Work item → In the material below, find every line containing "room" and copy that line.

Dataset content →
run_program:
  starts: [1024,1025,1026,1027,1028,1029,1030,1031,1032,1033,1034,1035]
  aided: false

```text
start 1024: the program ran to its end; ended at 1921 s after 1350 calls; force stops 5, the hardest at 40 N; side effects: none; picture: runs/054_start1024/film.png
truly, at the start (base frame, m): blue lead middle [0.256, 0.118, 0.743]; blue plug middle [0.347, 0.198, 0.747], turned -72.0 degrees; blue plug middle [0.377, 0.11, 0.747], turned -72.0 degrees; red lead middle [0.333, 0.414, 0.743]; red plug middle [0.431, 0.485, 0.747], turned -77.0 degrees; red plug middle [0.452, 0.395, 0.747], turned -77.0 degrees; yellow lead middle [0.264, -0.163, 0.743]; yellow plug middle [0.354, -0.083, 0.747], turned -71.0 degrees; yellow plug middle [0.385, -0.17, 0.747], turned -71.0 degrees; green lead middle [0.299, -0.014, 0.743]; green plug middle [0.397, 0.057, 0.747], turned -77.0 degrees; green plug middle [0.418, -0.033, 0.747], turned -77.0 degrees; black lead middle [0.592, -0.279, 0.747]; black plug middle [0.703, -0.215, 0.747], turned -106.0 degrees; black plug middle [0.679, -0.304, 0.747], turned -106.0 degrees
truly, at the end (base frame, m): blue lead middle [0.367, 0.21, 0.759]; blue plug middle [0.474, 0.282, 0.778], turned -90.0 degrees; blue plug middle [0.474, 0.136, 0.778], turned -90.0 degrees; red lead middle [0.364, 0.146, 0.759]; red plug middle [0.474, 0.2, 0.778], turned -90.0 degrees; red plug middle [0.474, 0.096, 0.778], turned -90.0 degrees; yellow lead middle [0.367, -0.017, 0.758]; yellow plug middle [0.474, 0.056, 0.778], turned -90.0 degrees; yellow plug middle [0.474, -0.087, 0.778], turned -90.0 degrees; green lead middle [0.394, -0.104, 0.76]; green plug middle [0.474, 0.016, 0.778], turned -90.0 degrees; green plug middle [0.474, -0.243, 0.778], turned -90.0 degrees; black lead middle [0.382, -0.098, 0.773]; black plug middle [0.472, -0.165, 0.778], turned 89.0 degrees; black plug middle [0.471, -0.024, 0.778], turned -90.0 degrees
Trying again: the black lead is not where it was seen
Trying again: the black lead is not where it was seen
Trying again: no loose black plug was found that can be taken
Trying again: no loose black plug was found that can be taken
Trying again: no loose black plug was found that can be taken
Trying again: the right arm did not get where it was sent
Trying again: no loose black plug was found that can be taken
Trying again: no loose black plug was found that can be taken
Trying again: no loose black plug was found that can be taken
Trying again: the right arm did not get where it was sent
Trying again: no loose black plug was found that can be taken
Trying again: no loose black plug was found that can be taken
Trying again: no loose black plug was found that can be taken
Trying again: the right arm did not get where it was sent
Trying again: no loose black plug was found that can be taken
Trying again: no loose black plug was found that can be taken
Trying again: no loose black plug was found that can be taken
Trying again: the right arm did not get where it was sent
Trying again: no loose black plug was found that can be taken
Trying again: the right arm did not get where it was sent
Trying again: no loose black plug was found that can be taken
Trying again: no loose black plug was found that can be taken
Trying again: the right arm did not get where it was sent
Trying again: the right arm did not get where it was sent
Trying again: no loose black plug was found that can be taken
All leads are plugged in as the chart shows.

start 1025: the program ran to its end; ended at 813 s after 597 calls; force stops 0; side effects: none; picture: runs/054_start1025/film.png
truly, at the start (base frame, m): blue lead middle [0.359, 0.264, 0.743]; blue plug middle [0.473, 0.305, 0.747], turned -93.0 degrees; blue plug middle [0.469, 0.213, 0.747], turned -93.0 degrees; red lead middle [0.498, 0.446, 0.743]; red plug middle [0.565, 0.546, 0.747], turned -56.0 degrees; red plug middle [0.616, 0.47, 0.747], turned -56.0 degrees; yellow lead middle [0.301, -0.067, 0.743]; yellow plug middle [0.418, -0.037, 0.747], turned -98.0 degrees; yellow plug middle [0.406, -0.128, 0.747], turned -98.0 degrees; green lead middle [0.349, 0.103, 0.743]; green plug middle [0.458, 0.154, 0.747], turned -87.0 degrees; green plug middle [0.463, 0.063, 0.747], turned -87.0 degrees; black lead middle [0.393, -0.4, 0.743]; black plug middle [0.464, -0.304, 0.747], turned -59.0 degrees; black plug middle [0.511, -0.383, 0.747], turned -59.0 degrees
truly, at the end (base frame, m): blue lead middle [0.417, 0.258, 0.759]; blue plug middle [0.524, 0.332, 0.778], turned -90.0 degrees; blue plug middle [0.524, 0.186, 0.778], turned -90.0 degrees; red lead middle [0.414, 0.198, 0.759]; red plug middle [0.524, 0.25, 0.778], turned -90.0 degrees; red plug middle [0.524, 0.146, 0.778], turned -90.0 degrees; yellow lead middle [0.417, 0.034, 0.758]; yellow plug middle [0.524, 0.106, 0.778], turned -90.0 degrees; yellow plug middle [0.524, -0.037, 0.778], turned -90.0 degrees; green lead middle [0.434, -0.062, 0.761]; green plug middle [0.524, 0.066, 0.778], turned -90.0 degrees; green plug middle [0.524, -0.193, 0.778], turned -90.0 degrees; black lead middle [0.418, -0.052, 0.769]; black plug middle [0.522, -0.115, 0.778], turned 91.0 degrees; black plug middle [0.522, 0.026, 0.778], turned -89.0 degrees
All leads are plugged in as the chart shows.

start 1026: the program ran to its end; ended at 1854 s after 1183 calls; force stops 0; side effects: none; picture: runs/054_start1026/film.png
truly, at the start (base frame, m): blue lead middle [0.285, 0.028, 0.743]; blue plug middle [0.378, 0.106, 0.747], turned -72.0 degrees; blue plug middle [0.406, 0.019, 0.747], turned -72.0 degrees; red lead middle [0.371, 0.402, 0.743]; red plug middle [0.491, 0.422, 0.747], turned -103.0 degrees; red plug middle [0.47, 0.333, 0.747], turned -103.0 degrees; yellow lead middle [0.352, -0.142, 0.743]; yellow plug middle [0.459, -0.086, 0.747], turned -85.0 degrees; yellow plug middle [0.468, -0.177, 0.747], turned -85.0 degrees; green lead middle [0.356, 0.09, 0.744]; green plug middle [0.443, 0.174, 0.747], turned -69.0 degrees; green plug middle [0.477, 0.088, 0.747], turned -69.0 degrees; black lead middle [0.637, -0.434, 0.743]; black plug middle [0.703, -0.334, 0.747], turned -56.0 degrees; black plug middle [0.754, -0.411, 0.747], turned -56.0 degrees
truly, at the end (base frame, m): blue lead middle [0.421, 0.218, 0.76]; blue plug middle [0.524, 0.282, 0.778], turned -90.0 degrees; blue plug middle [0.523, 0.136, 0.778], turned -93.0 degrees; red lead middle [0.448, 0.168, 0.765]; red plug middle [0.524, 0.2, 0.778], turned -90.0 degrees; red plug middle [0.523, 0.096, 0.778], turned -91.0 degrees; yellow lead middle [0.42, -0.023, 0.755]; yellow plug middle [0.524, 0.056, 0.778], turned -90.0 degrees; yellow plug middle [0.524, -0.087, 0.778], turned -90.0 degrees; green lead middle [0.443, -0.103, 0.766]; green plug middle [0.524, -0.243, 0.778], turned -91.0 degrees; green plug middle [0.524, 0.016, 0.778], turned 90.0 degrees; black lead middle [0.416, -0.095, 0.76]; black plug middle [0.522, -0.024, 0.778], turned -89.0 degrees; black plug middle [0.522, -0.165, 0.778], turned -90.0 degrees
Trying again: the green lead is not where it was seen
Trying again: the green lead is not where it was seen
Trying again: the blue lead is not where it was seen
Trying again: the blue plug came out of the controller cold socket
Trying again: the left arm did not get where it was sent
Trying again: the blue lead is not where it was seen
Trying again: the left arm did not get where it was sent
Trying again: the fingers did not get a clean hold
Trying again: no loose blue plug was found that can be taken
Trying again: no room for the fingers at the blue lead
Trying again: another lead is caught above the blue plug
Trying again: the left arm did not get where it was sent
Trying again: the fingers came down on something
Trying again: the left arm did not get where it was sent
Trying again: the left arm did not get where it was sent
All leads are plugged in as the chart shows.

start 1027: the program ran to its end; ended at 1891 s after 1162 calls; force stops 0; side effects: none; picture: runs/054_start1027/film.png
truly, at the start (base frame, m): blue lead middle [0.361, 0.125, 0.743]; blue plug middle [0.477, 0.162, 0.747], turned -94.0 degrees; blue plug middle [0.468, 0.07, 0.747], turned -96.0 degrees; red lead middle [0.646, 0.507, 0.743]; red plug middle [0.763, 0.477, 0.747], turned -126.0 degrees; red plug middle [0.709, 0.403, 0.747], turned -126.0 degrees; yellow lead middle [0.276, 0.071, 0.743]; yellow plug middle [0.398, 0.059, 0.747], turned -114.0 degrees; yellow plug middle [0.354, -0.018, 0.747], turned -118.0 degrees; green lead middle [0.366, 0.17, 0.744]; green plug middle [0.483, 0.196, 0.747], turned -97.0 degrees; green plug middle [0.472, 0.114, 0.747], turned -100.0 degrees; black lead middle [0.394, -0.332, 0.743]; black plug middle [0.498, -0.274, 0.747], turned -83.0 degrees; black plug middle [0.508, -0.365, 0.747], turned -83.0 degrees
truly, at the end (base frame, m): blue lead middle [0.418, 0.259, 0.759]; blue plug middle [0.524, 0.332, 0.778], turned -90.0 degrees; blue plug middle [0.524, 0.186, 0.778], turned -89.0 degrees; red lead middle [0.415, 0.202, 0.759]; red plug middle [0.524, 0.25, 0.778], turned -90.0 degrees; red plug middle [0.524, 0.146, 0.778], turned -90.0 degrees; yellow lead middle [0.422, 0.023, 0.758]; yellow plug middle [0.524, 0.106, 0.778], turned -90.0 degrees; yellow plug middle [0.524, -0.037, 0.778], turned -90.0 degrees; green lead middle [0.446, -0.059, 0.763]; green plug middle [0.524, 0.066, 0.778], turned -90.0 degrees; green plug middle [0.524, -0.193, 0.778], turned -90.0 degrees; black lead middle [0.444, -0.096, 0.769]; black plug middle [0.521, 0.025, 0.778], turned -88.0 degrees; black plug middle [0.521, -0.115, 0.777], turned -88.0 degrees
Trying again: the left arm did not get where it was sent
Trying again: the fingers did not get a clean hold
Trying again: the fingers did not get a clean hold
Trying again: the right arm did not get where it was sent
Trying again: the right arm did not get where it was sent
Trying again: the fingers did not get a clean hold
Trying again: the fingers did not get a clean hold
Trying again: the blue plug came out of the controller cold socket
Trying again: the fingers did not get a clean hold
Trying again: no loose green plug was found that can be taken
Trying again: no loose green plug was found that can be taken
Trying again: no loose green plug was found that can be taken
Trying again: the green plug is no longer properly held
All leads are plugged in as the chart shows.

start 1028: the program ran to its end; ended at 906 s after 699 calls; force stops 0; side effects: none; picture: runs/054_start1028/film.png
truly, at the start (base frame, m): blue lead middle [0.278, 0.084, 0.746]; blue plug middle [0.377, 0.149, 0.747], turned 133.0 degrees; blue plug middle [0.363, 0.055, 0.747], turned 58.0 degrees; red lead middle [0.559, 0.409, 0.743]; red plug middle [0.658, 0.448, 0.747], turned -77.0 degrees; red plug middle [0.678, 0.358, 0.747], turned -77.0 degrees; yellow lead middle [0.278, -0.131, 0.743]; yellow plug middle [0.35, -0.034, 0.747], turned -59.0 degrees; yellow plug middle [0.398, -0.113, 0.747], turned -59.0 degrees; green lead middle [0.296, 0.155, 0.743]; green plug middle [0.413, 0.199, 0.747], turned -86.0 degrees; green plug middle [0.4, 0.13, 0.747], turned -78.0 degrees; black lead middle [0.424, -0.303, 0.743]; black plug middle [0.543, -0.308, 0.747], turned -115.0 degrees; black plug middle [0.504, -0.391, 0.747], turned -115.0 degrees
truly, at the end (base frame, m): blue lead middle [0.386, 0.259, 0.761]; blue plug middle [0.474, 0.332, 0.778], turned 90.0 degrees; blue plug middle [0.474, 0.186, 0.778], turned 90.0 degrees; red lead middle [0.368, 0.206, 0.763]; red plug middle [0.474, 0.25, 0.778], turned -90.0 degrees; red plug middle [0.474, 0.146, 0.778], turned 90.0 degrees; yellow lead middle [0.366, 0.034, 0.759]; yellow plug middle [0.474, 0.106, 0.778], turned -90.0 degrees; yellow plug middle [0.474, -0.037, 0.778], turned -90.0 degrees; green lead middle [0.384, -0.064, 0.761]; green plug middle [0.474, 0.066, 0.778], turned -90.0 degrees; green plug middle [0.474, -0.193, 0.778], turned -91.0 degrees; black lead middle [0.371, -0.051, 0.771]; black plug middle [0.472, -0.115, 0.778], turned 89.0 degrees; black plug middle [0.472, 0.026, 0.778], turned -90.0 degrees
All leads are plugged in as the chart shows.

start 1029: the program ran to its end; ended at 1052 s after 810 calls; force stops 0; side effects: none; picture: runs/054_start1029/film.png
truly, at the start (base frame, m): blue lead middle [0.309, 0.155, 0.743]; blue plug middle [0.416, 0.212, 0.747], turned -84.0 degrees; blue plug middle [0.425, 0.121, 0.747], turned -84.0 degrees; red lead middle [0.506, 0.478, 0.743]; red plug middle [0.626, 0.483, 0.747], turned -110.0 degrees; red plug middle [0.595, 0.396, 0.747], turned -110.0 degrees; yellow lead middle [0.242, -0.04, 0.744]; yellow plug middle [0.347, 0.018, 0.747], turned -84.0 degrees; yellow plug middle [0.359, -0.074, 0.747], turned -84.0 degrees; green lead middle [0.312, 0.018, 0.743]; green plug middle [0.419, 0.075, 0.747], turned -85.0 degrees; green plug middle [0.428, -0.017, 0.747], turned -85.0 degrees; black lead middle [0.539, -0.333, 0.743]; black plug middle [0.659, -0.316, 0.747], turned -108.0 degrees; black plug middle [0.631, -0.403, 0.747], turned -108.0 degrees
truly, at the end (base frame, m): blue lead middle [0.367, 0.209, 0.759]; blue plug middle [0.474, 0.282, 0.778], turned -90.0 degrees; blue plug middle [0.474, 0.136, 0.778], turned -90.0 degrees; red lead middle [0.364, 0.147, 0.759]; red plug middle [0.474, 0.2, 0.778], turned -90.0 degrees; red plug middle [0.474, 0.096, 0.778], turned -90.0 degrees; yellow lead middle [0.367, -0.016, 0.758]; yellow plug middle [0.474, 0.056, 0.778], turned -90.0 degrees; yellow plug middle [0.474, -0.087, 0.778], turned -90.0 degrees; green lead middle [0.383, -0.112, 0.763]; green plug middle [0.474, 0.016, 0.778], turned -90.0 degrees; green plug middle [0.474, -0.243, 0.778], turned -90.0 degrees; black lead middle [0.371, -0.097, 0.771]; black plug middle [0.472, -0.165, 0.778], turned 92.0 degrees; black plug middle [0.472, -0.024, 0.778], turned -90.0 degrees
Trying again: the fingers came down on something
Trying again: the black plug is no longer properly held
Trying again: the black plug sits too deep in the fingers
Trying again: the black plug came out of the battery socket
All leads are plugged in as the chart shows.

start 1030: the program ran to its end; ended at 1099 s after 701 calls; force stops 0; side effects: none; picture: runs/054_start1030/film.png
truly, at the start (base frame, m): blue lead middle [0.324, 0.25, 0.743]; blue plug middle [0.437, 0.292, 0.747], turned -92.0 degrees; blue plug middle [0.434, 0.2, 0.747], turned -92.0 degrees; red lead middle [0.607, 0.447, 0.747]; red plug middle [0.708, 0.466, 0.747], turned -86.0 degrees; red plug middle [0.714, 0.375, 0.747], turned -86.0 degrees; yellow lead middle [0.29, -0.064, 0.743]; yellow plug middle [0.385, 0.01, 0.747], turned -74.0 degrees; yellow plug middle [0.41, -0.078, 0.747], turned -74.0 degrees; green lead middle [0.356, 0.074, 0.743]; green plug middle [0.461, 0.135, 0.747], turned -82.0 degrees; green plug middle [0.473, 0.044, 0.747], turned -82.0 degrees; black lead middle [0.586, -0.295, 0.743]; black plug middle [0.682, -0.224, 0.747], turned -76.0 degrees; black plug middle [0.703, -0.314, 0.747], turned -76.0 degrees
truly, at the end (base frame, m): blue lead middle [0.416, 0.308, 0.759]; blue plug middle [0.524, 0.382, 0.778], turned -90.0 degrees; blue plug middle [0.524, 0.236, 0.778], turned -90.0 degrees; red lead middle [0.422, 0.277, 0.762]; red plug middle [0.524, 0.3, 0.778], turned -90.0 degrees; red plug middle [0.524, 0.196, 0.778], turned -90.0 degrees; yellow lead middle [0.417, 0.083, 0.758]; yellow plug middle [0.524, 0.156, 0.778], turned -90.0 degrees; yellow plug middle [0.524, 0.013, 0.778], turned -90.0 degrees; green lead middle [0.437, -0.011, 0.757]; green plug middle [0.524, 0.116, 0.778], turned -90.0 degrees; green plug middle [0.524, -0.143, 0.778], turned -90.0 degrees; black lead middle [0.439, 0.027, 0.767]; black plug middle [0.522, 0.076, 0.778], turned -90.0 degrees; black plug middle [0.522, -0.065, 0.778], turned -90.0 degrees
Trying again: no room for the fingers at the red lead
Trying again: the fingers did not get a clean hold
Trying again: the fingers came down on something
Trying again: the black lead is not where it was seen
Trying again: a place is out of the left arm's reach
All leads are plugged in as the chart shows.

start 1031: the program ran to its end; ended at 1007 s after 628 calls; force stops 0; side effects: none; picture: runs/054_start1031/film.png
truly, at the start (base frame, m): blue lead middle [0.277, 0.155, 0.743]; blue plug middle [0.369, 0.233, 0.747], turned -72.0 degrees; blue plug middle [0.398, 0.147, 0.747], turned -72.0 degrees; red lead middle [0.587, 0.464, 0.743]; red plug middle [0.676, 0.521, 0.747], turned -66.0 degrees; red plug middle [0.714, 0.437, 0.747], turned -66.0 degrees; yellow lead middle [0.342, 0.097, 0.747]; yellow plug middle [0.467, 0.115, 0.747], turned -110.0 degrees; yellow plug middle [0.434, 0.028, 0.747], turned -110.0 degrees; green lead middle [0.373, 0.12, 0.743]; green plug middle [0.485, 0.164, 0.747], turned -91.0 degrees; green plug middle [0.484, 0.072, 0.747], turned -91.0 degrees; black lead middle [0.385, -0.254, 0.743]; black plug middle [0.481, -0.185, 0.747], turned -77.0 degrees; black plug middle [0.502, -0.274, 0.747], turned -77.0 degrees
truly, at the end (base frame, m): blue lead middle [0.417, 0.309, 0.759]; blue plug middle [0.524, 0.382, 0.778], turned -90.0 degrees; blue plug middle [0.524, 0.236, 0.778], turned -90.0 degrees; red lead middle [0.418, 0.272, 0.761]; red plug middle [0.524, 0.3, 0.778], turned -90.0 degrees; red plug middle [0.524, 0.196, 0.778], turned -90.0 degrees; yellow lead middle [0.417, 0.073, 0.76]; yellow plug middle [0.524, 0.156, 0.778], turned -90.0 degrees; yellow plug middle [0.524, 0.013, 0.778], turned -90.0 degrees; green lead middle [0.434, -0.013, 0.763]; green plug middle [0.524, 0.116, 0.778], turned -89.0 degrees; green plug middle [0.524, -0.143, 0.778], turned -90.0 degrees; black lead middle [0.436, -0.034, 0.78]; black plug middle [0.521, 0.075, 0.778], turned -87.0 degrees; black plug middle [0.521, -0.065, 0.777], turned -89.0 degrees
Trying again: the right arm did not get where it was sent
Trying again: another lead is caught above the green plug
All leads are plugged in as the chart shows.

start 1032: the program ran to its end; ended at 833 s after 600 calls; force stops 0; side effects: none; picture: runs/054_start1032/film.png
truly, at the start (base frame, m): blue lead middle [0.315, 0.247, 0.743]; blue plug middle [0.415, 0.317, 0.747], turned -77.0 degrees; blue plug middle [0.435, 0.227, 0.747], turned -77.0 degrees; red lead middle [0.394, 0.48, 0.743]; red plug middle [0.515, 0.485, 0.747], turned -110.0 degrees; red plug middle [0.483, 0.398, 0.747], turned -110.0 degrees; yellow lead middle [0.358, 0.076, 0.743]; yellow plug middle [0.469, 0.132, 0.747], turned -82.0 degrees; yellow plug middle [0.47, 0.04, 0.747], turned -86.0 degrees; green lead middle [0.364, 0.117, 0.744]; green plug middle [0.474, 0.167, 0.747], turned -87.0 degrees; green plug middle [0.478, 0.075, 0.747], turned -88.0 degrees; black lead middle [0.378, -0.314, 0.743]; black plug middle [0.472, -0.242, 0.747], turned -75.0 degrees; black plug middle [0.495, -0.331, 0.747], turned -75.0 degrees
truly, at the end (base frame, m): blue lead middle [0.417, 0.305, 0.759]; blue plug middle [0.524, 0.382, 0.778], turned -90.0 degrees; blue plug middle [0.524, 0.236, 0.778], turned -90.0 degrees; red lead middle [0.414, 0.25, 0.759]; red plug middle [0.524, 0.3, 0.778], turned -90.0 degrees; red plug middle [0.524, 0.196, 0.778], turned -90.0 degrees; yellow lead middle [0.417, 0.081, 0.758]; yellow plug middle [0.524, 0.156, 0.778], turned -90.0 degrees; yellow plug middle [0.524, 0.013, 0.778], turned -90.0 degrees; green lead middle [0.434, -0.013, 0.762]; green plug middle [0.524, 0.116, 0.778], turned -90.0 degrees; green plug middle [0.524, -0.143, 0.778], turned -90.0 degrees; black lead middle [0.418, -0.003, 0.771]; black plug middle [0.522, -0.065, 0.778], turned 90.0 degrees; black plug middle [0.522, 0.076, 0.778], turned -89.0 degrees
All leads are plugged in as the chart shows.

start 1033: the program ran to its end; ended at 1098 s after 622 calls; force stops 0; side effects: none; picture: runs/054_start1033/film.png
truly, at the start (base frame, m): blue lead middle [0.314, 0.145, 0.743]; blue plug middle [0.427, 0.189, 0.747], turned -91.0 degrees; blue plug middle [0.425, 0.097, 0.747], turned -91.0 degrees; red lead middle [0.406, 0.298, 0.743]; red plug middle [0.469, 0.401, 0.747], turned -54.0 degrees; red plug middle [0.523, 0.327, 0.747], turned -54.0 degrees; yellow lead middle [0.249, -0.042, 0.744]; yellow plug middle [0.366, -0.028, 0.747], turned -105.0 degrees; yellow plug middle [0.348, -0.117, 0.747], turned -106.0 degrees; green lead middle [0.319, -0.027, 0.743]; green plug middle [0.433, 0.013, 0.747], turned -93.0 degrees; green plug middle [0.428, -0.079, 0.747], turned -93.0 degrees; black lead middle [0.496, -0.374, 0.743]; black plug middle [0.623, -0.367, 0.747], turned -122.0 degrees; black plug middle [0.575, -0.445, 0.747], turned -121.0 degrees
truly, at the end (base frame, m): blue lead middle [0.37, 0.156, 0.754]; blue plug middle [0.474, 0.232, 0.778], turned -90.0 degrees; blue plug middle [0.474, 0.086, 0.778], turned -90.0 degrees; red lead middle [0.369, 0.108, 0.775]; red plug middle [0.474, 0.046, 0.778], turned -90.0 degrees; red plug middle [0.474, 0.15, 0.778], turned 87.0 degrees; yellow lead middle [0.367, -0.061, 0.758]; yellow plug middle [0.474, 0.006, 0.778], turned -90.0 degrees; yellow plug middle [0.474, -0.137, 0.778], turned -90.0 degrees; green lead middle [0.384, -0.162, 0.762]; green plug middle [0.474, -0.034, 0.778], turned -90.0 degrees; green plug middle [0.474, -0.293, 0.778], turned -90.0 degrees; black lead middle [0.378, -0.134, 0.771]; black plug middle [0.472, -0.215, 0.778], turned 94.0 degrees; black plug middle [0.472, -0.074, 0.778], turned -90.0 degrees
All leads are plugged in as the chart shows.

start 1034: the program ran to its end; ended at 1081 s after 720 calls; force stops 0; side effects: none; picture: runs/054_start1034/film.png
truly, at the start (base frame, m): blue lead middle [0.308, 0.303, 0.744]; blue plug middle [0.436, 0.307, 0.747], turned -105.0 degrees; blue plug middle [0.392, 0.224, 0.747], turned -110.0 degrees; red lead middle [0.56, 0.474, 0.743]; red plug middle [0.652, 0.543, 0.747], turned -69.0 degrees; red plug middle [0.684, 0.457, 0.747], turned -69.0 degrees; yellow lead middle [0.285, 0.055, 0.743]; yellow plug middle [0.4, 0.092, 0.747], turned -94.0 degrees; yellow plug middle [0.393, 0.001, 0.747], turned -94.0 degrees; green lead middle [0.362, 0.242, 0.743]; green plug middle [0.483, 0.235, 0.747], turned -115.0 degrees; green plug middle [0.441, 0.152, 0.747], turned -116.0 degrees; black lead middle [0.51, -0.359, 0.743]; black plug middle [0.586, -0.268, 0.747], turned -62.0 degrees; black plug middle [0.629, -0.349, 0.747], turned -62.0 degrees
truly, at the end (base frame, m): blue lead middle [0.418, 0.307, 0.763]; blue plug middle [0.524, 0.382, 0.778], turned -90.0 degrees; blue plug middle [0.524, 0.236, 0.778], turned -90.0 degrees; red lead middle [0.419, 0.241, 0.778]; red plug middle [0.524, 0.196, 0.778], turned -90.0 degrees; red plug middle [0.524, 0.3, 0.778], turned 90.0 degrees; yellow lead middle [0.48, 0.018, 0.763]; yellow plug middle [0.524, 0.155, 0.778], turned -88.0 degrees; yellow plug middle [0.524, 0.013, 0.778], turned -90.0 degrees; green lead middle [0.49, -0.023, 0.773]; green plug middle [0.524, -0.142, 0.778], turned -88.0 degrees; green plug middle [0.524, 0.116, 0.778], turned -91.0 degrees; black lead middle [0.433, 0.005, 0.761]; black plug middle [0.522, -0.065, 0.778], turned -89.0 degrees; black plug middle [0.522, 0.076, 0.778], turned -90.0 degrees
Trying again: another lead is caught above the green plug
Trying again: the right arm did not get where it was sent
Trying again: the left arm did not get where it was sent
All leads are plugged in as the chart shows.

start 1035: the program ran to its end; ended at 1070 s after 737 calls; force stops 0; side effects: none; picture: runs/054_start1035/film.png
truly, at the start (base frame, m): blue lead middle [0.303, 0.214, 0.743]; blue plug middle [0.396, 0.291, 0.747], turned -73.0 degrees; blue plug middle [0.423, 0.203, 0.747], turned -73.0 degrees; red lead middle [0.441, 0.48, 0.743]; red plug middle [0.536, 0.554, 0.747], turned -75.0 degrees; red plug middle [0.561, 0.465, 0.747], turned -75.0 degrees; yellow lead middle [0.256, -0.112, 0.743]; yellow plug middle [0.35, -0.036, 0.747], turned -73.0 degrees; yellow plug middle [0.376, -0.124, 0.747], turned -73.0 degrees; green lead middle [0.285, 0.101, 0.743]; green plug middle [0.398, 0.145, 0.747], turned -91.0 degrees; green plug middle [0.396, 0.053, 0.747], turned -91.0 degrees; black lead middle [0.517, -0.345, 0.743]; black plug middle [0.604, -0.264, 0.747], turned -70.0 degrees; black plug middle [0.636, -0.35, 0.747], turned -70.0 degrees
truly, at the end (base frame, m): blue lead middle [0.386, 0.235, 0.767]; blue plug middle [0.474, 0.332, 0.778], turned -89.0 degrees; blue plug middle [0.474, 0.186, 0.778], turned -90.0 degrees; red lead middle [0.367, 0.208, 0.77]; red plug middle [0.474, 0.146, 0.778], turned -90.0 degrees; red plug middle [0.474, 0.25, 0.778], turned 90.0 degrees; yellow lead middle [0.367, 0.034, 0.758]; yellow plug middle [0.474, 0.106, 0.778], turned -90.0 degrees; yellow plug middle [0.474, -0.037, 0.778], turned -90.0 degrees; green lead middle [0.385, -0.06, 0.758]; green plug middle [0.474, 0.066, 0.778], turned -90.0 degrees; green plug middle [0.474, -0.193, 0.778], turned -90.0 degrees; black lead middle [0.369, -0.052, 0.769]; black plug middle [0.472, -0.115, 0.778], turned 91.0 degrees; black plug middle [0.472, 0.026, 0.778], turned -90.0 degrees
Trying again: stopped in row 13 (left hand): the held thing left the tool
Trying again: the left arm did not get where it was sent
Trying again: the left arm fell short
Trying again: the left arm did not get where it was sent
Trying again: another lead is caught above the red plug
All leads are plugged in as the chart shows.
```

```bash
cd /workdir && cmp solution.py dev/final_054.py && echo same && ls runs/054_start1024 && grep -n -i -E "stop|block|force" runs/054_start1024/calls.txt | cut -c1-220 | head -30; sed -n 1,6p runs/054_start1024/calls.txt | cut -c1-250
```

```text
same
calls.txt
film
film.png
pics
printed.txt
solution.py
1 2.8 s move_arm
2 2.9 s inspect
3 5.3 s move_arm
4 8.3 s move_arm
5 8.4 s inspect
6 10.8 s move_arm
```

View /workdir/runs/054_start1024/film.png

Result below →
Trying again: no room for the fingers at the blue lead
Trying again: no room for the fingers at the red lead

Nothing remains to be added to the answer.